Irene Brilian Ornadi adalah putri sulung sekaligus pewaris keluarga konglomerat Ornadi Corp, perusahaan multi-nasional. Irene dididik menjadi wanita tangguh, mandiri, dan cerdas.
Ayahnya, Reza Ornadi, menikah lagi dengan wanita ambisius bernama Vania Kartika. Dari pernikahan itu, lahirlah Cassandra, adik tiri Irene yang manis di depan semua orang, namun menyimpan ambisi gelap untuk merebut segalanya dari kakaknya, dengan bantuan ibunya yang lihai memanipulasi. Irene difitnah dan akhirnya diusir dari rumah dan perusahaan.
Irene hancur sekaligus patah hati, terlebih saat mengetahui bahwa pria yang diam-diam dicintainya, bodyguard pribadinya yang tampan dan cekatan bernama Reno ternyata jatuh cinta pada Cassandra. Pengkhianatan bertubi-tubi membuat Irene memilih menghilang.
Dalam pelariannya, Irene justru bertemu seorang pria dingin, arogan, namun karismatik bernama Alexio Dirgantara seorang bos mafia pemilik kasino terbesar di Asia Tenggara.
Ikuti perjalanan Irene menuju takdirnya
Karya ini diterbitkan atas izin NovelToon Kara_Sorin, isi konten hanyalah pandangan pribadi pembuatnya, tidak mewakili NovelToon sendiri
Percikan Darah dan Badai Peluru
Irene yang menyaksikan semua itu terpaku. Namun dalam pandangan kaburnya, ia melihat wajah pria itu dan dalam delusi yang samar ia mengira itu Reno.

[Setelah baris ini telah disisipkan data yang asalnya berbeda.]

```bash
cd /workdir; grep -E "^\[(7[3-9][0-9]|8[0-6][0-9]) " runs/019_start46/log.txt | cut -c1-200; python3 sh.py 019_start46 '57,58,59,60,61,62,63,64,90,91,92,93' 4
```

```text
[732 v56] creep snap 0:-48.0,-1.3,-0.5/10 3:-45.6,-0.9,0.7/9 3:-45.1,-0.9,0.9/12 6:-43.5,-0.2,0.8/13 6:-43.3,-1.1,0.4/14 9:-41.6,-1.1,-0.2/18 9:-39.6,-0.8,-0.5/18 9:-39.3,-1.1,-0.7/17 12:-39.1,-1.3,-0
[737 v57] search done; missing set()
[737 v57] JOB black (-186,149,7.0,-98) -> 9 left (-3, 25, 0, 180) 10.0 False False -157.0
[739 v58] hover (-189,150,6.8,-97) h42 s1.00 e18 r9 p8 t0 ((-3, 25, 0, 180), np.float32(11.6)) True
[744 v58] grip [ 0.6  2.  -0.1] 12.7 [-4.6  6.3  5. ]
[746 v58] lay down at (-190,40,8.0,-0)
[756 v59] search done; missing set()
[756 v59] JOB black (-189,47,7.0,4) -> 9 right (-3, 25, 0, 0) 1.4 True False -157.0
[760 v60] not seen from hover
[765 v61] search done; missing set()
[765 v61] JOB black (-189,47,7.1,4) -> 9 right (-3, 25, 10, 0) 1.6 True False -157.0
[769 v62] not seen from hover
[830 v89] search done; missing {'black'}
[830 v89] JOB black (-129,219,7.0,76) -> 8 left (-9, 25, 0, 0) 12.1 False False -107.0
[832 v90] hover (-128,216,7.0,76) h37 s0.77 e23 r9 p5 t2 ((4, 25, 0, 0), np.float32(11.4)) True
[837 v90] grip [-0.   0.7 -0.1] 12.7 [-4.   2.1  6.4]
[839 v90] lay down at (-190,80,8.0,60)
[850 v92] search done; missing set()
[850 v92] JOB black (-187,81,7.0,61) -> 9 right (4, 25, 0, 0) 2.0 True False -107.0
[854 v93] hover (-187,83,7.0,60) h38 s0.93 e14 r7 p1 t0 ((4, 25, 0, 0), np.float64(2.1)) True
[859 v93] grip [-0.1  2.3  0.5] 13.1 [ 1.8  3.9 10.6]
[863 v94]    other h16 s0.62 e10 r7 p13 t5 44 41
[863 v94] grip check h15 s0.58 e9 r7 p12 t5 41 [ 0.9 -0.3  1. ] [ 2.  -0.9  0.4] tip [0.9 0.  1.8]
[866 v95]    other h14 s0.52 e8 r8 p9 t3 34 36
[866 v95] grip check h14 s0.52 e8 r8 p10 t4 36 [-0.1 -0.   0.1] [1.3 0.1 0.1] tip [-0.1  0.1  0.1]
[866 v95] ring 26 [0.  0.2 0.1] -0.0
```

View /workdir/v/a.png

Reno yang diam-diam ia cintai. Reno yang dulu menjadi tempatnya berlindung.
"Reno..."
Tubuhnya bergerak sebelum pikirannya sempat mencegah. Langkah kakinya cepat. Nafasnya berat. Tapi ia terus berlari dan saat pisau itu hampir menembus punggung pria itu, Irene memeluknya dari belakang.
Pisau itu tertanam di perutnya. Waktu seakan berhenti. Tubuh Irene terhuyung, lalu jatuh dalam pelukan pria itu. Matanya setengah terbuka. Napasnya pendek.
"Re... no..."
Pria itu menatap Irene yang terkulai lemah di lengannya. Mata lelaki itu melebar, bukan karena luka yang baru saja ditimbulkan, tapi karena sosok yang kini memeluknya tanpa alasan.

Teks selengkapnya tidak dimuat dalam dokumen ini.